Ziegler comenzó su carrera política como conservador. Fue miembro activo de un grupo estudiantil formado en 1819 para promover la unidad nacional suiza. Se trasladó a Berna para estudiar Derecho, y luego estudió sociología en París, en la Sorbona, a mediados de la década de los 50. Entre clase y clase, entabló amistad con Jean-Paul Sartre y Simone de Beauvoir, y en el transcurso de veladas llenas de humo y vino en el piso de la madre de Sartre, la pareja le inició en el marxismo y le animó a hacer un reportaje sobre la guerra de Argelia para la revista que habían fundado, Les Temps Modernes. 

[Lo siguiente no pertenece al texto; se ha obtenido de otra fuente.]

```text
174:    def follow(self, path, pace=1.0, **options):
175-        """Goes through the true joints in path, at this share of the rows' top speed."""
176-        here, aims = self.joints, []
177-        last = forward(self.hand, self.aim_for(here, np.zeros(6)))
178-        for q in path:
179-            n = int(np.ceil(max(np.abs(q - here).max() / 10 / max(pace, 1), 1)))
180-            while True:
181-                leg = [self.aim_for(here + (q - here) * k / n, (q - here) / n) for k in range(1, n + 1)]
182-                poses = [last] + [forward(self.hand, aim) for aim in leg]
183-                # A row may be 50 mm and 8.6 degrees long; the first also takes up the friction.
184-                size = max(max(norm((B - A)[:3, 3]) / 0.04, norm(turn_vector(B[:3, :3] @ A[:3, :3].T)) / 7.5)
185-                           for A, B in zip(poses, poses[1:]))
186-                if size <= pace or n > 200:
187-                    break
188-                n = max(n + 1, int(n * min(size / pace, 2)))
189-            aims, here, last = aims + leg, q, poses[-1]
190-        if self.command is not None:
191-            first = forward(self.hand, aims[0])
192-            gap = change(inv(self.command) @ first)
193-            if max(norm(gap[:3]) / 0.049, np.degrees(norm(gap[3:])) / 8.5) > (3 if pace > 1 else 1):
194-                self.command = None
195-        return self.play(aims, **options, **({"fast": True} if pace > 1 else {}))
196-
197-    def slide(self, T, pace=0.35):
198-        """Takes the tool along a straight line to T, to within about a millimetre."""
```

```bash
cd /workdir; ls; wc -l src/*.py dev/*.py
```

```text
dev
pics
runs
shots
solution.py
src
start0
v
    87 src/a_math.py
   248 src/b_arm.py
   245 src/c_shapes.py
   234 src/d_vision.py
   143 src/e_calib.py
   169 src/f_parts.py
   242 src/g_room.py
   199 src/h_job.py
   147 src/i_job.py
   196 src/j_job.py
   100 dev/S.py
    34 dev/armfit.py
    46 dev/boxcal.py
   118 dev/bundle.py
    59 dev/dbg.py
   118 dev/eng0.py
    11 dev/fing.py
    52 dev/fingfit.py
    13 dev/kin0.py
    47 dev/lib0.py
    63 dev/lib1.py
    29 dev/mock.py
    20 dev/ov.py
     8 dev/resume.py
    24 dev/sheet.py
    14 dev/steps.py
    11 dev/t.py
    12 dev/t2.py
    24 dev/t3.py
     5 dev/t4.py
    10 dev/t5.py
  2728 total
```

De Beauvoir se encargó de convertir el suizo-alemán-francés de Ziegler en una prosa más pulida y literaria. También le instó a que abandonara su nombre de pila, Hans, y se convirtiera en Jean, que consideraba más digno. Ziegler se hizo llamar Jean cuando se afilió al partido comunista francés, y fue expulsado como Jean por su apoyo a la independencia de Argelia. Sin embargo, prestó apoyo material a las causas que defendía con el nombre de Hans: transportando maletas con dinero en efectivo a través de la frontera franco-suiza para que el Frente de Liberación Nacional las depositara en Ginebra, y “perdiendo” el pasaporte (con el objetivo de prestárselo a un camarada) demasiadas veces como para que pareciera un despiste inocente. 

En 1961, Ziegler respondió a un anuncio del periódico en el que se buscaban francófonos para acompañar a un funcionario británico en una misión en lo que hoy es la República Democrática del Congo. El país acababa de independizarse, pero un golpe de Estado apoyado por Bélgica (que quería conservar las concesiones mineras) y Estados Unidos (que quería aplastar el comunismo) depuso al presidente electo, Patrice Lumumba, e instaló en su lugar a Mobutu Sese Seko. Mobutu era el arquetipo de cleptócrata: un megalómano despiadado, ferozmente anticomunista, empeñado en enriquecerse él y sus compinches mientras el pueblo congoleño sufría. Nacionalizó la industria, pero puso los recursos del país en manos de amigos y familiares, privando a los ciudadanos de a pie de los frutos de la vasta riqueza mineral del país. 

Ziegler se alojaba en un hotel-fortaleza de la actual Kinshasa, protegido por altos muros rodeados de alambre de espino, donde todos los días se reunían niños hambrientos para mendigar las sobras de comida. Un día, vio cómo los guardias del complejo dispersaban violentamente a los niños, que se iban heridos y sangrando. Le rompió el corazón ver cómo los trataban. Cuando me contó el incidente, se le quebró la voz como si hubiera ocurrido ayer mismo. 

Cuando se enteró de que Mobutu había desviado sumas impensables de dinero de su país y las había depositado en bancos suizos, lo político empezó a ser personal, intensamente personal. “Durante mi estancia vi niños en condiciones terribles”, me dijo: “Lo que me motivó fue saber que Mobutu, que vino a Ginebra con ese dinero manchado de sangre que causó tanta muerte en su país, pudo actuar así porque lo permitió la oligarquía suiza”.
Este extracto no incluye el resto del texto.